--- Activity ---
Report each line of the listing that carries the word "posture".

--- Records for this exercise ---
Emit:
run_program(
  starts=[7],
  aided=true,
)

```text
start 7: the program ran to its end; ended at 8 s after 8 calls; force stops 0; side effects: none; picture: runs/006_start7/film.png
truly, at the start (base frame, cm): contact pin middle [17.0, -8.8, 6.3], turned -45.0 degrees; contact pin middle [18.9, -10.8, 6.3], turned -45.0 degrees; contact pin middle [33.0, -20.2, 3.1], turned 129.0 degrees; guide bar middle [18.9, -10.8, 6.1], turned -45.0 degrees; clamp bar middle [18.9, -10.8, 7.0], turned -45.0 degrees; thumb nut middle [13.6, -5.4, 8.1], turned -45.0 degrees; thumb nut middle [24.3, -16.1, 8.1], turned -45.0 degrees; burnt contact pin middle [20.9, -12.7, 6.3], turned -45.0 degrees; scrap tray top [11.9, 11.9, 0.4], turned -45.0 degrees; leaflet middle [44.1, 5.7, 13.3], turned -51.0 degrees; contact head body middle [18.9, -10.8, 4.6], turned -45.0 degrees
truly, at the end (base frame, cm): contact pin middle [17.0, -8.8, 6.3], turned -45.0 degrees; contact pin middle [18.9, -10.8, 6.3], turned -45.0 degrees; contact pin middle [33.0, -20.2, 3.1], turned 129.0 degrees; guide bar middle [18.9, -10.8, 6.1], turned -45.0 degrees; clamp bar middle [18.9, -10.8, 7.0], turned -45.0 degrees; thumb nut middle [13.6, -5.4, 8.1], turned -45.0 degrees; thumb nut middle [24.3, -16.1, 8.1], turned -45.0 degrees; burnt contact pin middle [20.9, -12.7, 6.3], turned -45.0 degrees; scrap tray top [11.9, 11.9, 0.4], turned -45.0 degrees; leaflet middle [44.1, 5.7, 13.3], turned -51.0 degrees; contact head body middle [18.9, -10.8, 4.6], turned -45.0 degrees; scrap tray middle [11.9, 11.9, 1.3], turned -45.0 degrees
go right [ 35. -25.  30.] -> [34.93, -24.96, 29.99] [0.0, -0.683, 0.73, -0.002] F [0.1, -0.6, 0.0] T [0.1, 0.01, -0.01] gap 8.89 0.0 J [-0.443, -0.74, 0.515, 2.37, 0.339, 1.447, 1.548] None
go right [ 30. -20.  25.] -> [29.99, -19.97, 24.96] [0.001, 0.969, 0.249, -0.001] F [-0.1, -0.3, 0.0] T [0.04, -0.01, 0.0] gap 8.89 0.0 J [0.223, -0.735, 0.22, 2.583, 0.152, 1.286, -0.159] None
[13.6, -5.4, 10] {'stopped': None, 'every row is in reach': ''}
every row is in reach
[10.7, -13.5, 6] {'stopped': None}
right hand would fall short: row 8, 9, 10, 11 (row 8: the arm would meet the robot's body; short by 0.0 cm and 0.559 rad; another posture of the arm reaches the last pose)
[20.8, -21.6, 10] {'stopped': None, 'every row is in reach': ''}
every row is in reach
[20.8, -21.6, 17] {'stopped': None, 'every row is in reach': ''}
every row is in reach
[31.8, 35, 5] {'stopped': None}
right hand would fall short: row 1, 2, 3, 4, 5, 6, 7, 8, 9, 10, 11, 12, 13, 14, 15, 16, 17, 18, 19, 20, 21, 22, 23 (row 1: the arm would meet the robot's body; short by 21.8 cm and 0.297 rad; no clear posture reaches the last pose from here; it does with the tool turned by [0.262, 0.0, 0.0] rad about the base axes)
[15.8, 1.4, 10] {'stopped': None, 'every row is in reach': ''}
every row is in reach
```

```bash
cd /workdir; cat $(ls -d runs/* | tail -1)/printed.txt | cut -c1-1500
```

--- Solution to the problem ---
right hand would fall short: row 8, 9, 10, 11 (row 8: the arm would meet the robot's body; short by 0.0 cm and 0.559 rad; another posture of the arm reaches the last pose)
right hand would fall short: row 1, 2, 3, 4, 5, 6, 7, 8, 9, 10, 11, 12, 13, 14, 15, 16, 17, 18, 19, 20, 21, 22, 23 (row 1: the arm would meet the robot's body; short by 21.8 cm and 0.297 rad; no clear posture reaches the last pose from here; it does with the tool turned by [0.262, 0.0, 0.0] rad about the base axes)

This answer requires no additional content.